Ignacio Ruiz, founder and CEO of MoCaX Intelligence and former head of counterparty risk analytics at Credit Suisse, warned: “It might seem far away, but there is so much to do that if people don’t start now, it may be too late.”

Some of the toughest challenges are data sourcing and quality, deciding whether to use the internal or standardised model approach to calculate capital to cover risk, gathering data to meet the regulation’s requirements around non-modellable risk factors (NMRFs) and the linked risk factor eligibility test (RFET).

Ruiz said: “Using the internal model approach, the problem is not so much compliance, but the capital penalty, which can be outrageous. Because there is a netting effect, it is very easy for the capital calculation to blow up as a result of poor quality data.”

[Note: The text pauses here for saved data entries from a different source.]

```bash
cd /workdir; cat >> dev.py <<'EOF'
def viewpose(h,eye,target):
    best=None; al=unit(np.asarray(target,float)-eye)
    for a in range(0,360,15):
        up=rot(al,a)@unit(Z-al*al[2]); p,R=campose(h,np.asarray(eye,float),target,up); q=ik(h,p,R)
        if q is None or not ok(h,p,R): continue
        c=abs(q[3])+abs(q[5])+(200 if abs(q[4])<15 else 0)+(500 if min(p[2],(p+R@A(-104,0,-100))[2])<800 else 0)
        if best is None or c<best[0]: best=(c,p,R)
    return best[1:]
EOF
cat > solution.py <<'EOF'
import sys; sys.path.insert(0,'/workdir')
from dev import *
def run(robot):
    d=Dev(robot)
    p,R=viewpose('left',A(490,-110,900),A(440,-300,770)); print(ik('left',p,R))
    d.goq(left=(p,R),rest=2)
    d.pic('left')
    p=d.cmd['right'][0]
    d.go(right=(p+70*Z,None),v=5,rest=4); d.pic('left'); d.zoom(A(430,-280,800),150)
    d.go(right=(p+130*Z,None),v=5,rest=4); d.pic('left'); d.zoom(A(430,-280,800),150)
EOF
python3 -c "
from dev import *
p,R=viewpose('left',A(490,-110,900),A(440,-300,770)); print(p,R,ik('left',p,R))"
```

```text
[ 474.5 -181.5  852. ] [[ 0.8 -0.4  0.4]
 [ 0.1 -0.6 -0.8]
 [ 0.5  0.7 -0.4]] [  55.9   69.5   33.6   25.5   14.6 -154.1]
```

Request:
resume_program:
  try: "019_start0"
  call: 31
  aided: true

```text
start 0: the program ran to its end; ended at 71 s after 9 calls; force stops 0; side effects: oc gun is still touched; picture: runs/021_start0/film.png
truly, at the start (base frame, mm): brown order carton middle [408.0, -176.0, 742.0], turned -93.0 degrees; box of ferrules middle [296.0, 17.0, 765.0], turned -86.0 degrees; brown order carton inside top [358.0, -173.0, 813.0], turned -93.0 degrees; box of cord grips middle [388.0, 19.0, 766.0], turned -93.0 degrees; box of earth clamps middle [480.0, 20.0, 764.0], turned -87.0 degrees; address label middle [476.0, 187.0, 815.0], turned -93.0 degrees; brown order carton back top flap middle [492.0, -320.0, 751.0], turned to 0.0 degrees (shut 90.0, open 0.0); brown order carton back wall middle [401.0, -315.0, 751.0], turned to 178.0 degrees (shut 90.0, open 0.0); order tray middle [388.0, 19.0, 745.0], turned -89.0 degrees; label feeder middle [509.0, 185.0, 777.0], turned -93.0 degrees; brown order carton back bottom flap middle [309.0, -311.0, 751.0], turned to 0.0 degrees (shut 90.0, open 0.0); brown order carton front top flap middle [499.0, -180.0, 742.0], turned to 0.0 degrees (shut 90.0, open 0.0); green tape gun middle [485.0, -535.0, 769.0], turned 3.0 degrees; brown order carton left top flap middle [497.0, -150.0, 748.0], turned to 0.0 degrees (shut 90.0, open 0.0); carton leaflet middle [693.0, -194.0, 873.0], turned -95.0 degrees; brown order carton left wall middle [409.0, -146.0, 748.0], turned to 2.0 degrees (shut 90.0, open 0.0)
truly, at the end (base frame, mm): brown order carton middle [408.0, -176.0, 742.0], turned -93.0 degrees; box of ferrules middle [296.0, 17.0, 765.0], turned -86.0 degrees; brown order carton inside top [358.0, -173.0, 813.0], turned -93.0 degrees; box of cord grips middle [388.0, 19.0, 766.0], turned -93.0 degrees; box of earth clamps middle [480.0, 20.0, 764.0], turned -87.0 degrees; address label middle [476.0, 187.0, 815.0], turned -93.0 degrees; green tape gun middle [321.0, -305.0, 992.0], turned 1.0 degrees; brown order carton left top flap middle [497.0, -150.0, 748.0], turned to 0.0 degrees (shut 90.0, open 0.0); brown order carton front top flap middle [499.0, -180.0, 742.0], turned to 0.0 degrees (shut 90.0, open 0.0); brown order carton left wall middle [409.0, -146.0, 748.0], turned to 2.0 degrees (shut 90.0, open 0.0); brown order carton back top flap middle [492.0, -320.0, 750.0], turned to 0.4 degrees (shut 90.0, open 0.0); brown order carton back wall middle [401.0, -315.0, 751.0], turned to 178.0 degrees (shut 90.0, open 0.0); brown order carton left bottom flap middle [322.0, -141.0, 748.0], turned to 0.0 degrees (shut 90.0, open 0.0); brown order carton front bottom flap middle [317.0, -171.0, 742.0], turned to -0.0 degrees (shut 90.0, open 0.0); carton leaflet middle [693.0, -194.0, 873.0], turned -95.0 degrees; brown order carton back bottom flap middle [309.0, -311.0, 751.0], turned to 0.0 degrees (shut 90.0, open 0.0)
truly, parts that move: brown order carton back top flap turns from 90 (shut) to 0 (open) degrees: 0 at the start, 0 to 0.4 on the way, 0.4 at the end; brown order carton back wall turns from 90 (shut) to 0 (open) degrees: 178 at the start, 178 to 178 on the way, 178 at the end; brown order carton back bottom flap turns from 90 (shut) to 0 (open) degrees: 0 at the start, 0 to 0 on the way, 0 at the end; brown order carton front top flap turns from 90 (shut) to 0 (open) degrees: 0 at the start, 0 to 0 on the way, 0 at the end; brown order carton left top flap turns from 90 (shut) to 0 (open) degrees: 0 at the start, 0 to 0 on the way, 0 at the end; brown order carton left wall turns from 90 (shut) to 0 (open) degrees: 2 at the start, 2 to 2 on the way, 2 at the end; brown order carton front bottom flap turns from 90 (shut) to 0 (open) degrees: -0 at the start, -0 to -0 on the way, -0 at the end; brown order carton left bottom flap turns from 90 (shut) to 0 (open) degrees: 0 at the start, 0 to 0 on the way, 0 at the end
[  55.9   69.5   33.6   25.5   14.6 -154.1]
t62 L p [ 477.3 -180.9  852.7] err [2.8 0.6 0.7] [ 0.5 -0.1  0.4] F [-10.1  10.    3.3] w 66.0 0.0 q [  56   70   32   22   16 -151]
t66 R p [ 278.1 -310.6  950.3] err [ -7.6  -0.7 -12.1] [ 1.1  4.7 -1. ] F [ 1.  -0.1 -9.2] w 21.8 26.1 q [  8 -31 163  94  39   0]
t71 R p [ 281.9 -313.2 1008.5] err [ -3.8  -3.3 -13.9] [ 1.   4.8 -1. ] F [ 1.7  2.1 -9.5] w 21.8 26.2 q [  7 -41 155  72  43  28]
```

NMRFs require banks to collect real price observations for executed trades or committed quotes on a frequent and regular basis. Jacob Rank-Broadley, director of regulatory and market structure propositions at Thomson Reuters, said: “The idea of sourcing this kind of data is fundamentally new, at least from a risk perspective, so it is no small challenge for banks to source a wide enough range of executed trade data and committed quote data to get sufficiently complete results to pass the compliance test.”

Quality of data for NMRFs is one issue, managing it is another. Satinder (Sid) Jandu, director at Viewset and a former FRTB project manager at a Tier 1 bank, said: “This is what has people running for the hills, because this is the most difficult part.”

Another challenge is the P&L attribution test, a fiercely debated topic under FRTB. The test assesses the difference between the P&L calculated by the front office and the P&L calculated by risk. A gap should in theory indicate a breach, but effectively calculating that gap could be immensely expensive. “If you don’t nail down the technology now, it is going to be really costly in the future. Think about it carefully, look for new technologies, and invest time in making the right decisions,” said Ruiz.

So, what should firms be doing to prepare for FRTB implementation? First, engage a risk liaison team to help you interpret the regulations. Second, decide who is running the programme, make sure you engage the front office properly, and remember that not all solutions are IT. Ruiz said: “You cannot do this in isolation. You have to engage with other teams – with risk, with the front office, with finance – and the sooner you do this, the better. Delivering in phases is also really important. FRTB is a humongous programme and it touches nearly everything in the bank. If you don’t set up tangible phases with achievable targets that can be delivered in reasonable timeframes, it is very easy to get lost in the jungle.”

Right now, industry sentiment appears pretty pessimistic. In the final poll of the webinar, 89% of participants suggested FRTB will result in the withdrawal of some products, while 78% think it will mean higher costs of trading and 44% expect the closure of some trading desks.